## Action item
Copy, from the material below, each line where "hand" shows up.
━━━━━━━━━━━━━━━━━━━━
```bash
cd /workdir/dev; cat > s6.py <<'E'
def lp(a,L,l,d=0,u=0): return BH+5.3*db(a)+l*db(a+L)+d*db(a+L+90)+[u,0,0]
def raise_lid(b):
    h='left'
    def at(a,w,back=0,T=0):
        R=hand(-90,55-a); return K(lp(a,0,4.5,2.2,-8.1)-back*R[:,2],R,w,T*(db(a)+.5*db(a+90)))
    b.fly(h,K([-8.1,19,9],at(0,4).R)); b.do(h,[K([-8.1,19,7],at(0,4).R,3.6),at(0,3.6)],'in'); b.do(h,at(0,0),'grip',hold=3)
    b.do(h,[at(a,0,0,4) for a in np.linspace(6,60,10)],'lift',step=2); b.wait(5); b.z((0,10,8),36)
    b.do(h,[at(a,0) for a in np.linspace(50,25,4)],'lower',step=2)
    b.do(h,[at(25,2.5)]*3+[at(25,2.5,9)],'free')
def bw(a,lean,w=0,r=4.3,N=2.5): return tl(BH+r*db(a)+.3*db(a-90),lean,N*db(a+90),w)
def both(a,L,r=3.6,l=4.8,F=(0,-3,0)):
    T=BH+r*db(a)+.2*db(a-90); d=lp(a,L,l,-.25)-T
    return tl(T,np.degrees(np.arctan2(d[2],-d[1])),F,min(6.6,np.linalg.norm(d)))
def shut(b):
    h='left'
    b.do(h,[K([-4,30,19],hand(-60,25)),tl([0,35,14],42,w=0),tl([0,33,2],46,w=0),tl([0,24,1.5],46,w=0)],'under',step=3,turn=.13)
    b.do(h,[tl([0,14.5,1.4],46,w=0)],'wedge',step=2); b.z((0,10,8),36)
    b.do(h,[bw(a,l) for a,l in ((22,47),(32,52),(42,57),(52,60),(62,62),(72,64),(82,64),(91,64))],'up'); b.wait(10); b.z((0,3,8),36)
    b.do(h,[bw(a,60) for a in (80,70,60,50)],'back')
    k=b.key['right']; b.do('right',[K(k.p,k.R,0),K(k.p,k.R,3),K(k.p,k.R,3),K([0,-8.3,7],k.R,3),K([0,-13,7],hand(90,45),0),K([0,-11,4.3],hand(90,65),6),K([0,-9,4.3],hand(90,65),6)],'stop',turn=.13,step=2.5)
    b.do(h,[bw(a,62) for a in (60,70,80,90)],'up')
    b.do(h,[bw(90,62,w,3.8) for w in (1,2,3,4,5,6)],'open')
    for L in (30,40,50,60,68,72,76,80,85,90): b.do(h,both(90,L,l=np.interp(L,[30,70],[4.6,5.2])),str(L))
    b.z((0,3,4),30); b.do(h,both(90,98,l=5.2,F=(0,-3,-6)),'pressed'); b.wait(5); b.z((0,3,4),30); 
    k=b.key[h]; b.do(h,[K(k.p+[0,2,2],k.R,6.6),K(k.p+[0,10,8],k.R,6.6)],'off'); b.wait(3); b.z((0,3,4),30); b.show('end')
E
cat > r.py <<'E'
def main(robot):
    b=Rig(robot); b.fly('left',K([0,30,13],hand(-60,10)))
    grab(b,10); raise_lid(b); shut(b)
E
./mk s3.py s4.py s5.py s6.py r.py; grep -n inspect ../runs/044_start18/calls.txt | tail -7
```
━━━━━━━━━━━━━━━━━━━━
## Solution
        R=hand(-90,55-a); return K(lp(a,0,4.5,2.2,-8.1)-back*R[:,2],R,w,T*(db(a)+.5*db(a+90)))
    b.do(h,[K([-4,30,19],hand(-60,25)),tl([0,35,14],42,w=0),tl([0,33,2],46,w=0),tl([0,24,1.5],46,w=0)],'under',step=3,turn=.13)
    k=b.key['right']; b.do('right',[K(k.p,k.R,0),K(k.p,k.R,3),K(k.p,k.R,3),K([0,-8.3,7],k.R,3),K([0,-13,7],hand(90,45),0),K([0,-11,4.3],hand(90,65),6),K([0,-9,4.3],hand(90,65),6)],'stop',turn=.13,step=2.5)
    b=Rig(robot); b.fly('left',K([0,30,13],hand(-60,10)))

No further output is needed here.